Review what a treaty is and give two examples:
- An early treaty between a tribe and the English colonial government, e.g. the Iroquois.
- A later treaty between a tribe and the United States government, e.g. the Yakama.
Be sure to discuss the nature of both treaties.
Step II:
Bring the class back together. Collect their papers and organize them into two piles: 1) the A-B negotiations and C-D negotiations. Read examples from each set aloud.
Ask how sibling-to-sibling negotiations differed from parent to child negotiations.
Project the 1851 map provided of the United States. Use this map to illustrate to students the approximate locations of the groups in the following discussion.
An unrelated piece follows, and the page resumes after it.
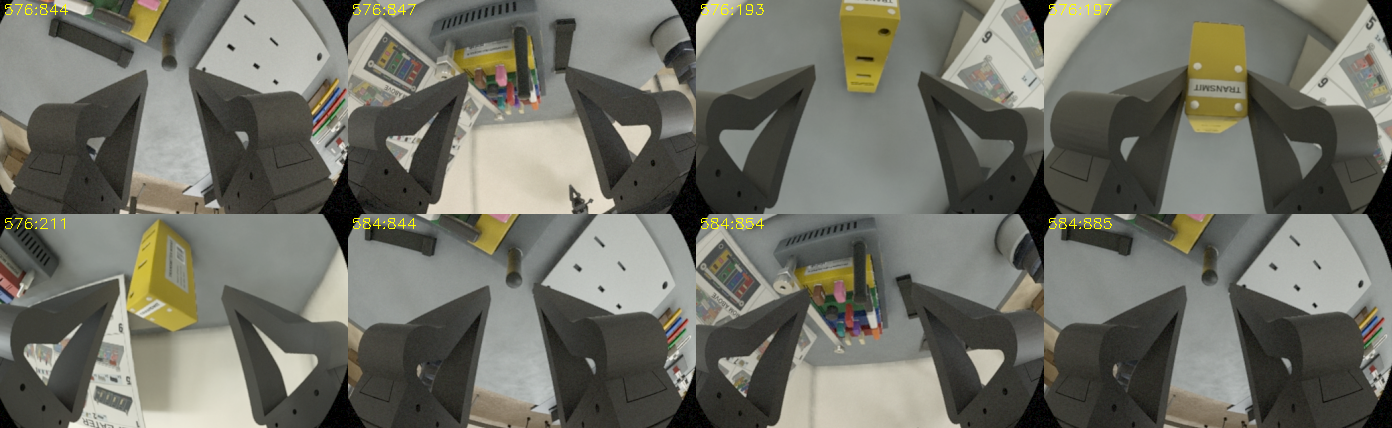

Share with the students that the primary differences between early treaties (i.e. English colonial treaties with Indian tribes versus later treaties (U.S. government treaties with tribes) were identical to their own experiences. Explain what each group represented (Group A represented English Colonial interests, Group B Northeast tribes, Group C United States interests and Group D Washington Territory tribes).
Explain that:
- These feelings and realities are identical to the realities of treaty tribes from colonial times to the end of treaty negotiations in 1870.
Incorporate elements of the Tribal Treaty Rights reading, e.g. the General Allotment Act of 1887 or the pressure in the 1950's to terminate tribal identity. Facilitate a discussion that during the treaty era, the United States government broke almost all of its treaties, including the over 60 treaties it negotiated with Pacific Northwest tribes.
Step III:
Facilitate a discussion by asking students to look at their newly negotiated sacred places, then discuss the following:
- What is different about the geography?
- What personal habits or practices will have to change as a result of the
treaties you negotiated?
- Did you ever feel threatened or feel like you had no choice in what was
happening to their sacred places?
Now that they see their sacred places carved up (and for some they might be displaced altogether), also ask them to answer the following questions:
- How do you feel toward the person with whom you negotiated?
- What is the level of trust and respect between you and them?
- How confident are you that you've seen the last of this type of negotiation?
- Do you feel like you were given rights to your sacred places, or did you feel like
rights were taken away?
Be sure to allow time for the sharing of emotions. Students may either journal or discuss in pairs, groups, or as a class. For further suggestions, see "Extended Activities" below.
EXTENDED ACTIVITIES
- Ask students to research the actual treaty negotiation of the tribes of the Northwest. What were the outcomes? What were the long-term effects? See this site for the text of all treaties: http://stories.washingtonhistory.org/treatytrail/treaties/timeline/timeline.htm
- Visit the Washington State History Museum. Visit other local tribal museums (See the Governor's Office of Indian Affairs as a starting point for internet and contact information: http://www.goia.wa.gov/Tribal-Information/Tribal-Information.htm.)
- Emotional Responses: Depending on the intensity of the emotions of the students, teachers will likely bear witness to emotions ranging from anger and resentment to extreme sadness. Teachers can and should support their students during this experience. Help students understand that these emotions are exactly those of nearly all of the tribes who entered into treaties with the U.S. Government. There are a number of ways to address the emotions and allow students to express their feelings:
- Have students create artwork that expresses their feelings.
- Have students journal.
- Write creative stories about how they feel the negotiations should have occurred and what the results should have been.
- Contact local tribes and ask about their treaties and negotiations.
- Write letters to local tribal councils expressing their concern, asking questions, or merely expressing what they've learned.